Yes, Burke has given up lots of pieces to get Kessel, Versteeg and Dion Phaneuf. But all three are under 25 years of age. This isn't George Allen with the 1970s Over The Hill Gang in Washington with the Redskins. Phaneuf isn't Billy Kilmer. Burke is moving young players and prospects to get young players, and very new style of transaction ushered in by the salary cap.
The Leafs have been nothing but bad ever since Burke arrived in late November, 2008, of that there is no question. But in making more big deals than any GM since that time, Burke has shown an ability to identify distress points with other teams and capitalize. He did that with Kessel, who the Bruins couldn't or wouldn't afford to pay, although critics of that deal might argue Boston GM Peter Chiarelli victimized Burke, not the other way around.

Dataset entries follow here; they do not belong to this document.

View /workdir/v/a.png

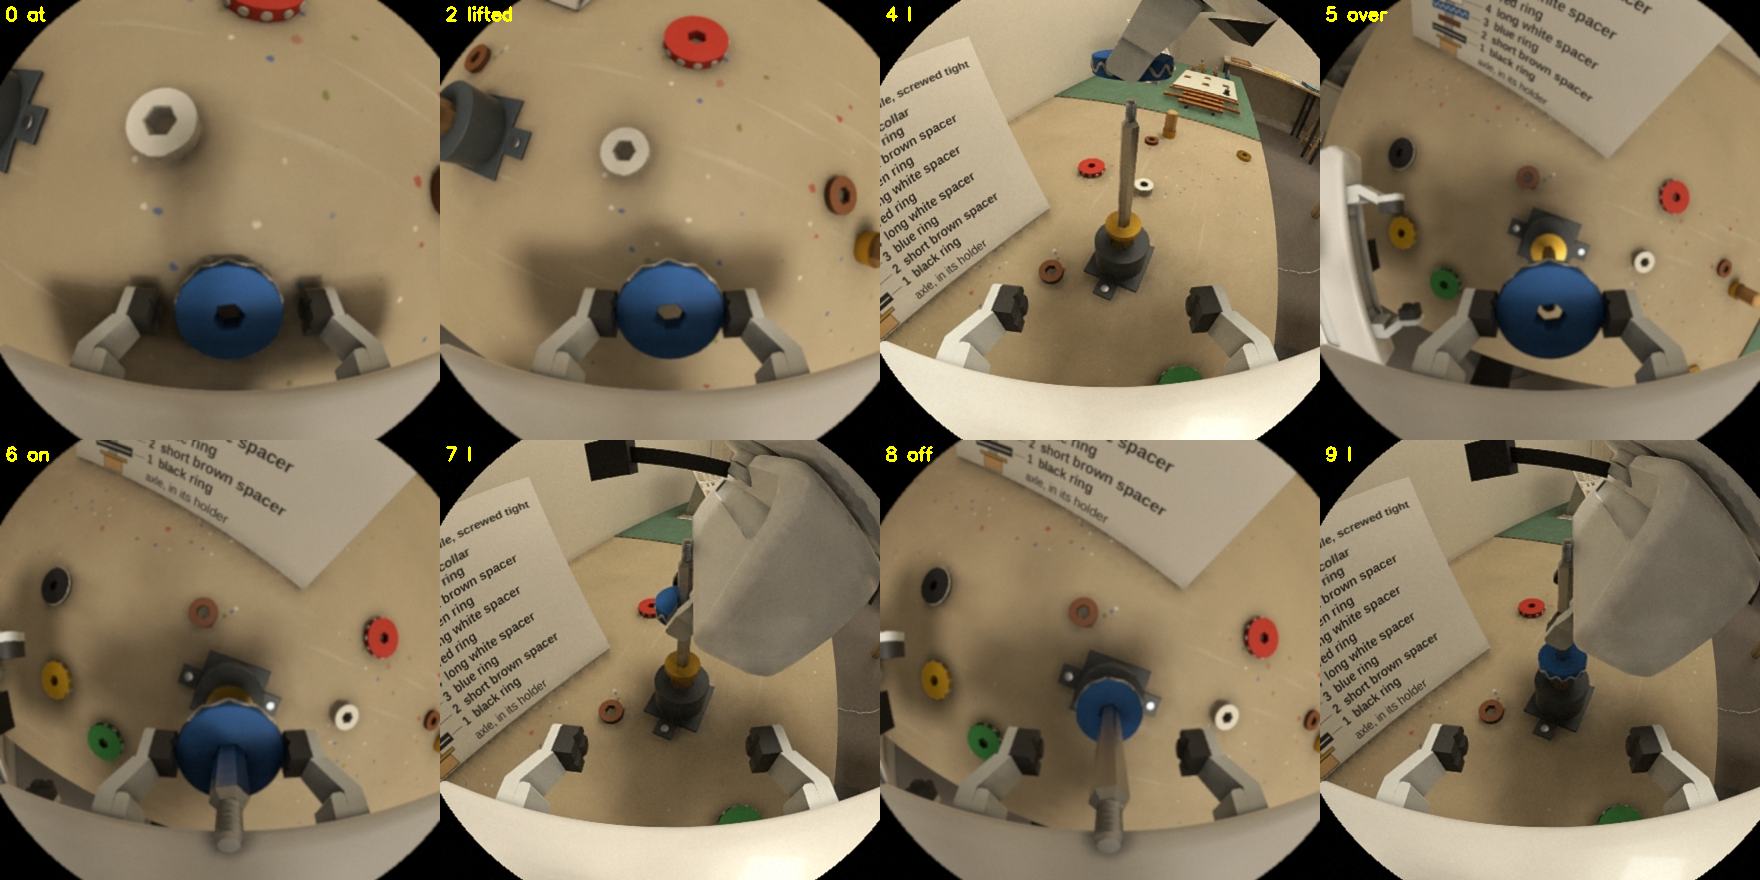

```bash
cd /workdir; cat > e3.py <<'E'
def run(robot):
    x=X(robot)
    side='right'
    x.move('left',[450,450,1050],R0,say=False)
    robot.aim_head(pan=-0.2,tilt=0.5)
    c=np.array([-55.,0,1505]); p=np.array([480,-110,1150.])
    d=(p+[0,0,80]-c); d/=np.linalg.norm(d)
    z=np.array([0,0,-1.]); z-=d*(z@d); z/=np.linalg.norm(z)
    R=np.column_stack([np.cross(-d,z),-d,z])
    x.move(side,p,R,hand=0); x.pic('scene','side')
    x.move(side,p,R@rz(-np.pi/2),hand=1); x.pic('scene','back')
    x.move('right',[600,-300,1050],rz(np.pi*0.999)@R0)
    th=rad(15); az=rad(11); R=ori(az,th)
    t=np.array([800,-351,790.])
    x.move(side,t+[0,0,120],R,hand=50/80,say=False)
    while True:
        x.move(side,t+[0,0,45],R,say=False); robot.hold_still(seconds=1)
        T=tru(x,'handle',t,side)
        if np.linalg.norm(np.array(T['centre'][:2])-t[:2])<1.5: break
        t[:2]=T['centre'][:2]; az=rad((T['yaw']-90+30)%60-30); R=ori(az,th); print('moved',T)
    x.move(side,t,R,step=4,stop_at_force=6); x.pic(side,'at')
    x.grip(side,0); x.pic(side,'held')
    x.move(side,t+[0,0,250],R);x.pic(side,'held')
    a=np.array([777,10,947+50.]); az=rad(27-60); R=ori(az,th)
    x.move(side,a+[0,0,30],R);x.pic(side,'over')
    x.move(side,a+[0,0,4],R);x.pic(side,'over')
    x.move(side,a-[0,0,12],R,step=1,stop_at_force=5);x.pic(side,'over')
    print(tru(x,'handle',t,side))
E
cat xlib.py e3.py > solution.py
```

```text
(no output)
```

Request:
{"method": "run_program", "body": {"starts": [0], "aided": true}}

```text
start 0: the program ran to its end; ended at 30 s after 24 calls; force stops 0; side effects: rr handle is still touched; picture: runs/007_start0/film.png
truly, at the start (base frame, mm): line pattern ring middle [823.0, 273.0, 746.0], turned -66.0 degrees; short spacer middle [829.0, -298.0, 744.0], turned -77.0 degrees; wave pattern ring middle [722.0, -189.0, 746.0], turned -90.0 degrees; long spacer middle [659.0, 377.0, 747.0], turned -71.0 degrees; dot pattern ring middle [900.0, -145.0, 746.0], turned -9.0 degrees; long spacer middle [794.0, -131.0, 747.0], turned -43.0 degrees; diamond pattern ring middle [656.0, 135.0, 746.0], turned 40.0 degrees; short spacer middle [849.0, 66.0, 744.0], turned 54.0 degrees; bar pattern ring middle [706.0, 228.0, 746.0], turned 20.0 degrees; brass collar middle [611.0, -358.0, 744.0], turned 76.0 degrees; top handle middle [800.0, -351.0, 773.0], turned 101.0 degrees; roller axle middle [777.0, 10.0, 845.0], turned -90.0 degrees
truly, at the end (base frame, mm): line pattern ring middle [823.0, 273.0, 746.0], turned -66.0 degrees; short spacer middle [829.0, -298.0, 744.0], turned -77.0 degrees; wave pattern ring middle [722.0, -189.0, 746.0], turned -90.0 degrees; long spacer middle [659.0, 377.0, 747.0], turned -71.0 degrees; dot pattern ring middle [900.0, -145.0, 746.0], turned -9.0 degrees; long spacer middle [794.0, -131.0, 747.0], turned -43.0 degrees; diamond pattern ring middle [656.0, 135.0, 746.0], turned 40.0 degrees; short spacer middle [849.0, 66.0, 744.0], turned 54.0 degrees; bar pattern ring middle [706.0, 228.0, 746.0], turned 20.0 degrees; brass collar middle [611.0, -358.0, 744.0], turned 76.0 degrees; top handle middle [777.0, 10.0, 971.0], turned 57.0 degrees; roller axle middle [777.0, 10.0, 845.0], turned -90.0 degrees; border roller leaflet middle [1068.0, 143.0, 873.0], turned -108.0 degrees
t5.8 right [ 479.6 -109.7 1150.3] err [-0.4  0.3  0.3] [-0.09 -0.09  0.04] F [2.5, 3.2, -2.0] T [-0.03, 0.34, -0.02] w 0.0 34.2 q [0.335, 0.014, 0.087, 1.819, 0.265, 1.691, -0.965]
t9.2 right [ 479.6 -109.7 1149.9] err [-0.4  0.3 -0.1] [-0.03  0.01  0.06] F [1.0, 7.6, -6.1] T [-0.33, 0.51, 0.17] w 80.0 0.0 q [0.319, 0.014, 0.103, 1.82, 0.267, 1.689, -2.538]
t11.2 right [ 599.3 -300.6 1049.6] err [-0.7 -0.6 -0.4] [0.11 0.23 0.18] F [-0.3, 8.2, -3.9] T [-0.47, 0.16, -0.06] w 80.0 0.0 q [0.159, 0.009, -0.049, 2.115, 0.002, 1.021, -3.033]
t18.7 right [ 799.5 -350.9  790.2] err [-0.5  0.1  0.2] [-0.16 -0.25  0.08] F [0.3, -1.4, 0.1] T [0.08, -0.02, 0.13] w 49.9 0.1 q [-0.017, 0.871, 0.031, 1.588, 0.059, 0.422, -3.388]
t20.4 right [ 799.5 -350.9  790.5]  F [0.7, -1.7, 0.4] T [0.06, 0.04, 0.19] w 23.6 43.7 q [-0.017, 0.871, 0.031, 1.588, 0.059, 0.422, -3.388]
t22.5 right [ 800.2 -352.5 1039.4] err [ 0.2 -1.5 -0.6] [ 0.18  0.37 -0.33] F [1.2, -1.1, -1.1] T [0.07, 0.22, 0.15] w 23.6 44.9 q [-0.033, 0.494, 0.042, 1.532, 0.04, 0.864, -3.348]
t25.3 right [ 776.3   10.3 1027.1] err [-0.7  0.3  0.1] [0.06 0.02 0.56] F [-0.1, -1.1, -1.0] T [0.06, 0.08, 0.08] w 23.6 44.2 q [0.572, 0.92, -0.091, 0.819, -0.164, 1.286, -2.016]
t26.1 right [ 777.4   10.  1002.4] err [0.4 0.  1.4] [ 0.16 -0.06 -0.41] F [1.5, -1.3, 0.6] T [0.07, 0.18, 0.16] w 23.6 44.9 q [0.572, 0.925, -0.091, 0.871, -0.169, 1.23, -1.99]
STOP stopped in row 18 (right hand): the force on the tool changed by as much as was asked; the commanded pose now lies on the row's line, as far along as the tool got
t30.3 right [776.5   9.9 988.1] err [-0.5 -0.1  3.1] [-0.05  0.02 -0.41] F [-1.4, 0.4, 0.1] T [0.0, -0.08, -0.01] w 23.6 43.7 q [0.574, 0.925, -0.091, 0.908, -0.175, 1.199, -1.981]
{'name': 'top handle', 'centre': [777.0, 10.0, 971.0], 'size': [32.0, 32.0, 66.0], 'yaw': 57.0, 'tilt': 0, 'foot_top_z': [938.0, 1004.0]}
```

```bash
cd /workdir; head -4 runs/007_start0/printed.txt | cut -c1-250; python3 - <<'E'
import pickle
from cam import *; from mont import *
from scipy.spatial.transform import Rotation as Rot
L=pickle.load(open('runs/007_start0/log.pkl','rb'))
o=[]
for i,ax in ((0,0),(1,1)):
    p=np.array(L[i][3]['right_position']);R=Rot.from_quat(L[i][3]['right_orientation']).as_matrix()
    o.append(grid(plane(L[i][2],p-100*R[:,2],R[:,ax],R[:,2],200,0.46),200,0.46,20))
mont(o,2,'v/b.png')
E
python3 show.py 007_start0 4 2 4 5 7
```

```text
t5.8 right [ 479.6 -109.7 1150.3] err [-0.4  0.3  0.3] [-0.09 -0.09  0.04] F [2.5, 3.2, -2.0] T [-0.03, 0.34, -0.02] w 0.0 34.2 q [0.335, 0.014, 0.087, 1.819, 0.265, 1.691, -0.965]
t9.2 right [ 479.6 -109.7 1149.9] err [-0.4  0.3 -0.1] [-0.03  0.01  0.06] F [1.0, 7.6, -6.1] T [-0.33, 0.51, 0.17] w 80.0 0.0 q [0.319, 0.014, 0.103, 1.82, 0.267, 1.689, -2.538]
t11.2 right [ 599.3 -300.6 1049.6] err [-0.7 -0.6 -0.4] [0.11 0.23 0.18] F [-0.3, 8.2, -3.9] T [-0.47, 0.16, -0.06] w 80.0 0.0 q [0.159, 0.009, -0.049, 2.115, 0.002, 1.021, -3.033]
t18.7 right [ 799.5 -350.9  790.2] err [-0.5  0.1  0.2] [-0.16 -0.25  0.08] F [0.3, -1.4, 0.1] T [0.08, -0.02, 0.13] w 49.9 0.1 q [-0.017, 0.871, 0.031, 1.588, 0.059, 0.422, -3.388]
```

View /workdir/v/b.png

Burke identified trouble in Calgary that led to the availability of Phaneuf, and knew that while Chicago had cleared necessary cap space from their championship roster by dealing Dustin Byfuglien and others to Atlanta, they had more money that had to be moved. Andrew Ladd, by the way, may also have to go, and has a championship team ever been dismantled so quickly? This, again, is a product of the salary cap system where a player's ability must be combined with his salary to establish a market value that often confounds hockey logic.
You can argue about any one of these Leaf deals. But you cannot disagree with the fact that when Burke arrived the Leafs had no plan and no core, and now they are North American-based and trying to build an ornery team, and that in Kessel, Versteeg, Phaneuf, Luke Schenn, Tyler Bozak, Nazem Kadri and Jonas Gustafsson there is an identifiable core. Moreover, despite the howling over Seguin, etc, the Leafs still have the youngest team in the league, although the Oilers might take that mantle once Steve Tambellini finishes hacking away at the Edmonton roster.
Tomas Kaberle is yet to be dealt, and players who might be offered to the Leafs include Ryan Malone (Tampa) and Andy McDonald (St. Louis), according to the rumour mill. Burke loves to daydream there's a way he could pry Brayden Schenn away from the Kings, and depending on how the Ilya Kovalchuk sweepstakes unfold, Kaberle might help him do that.
So thumbs up or down on the Versteeg deal? Don't overrate the ex-Hawk, but he's better than anything that went the other way, and it was a deal the Hawks had to do, not the Leafs, which suggests the risk is mostly one way. If Stalberg blossoms, the Leafs could regret the deal, but otherwise it looks like the Phaneuf deal, a player acquired for pieces Toronto can live without.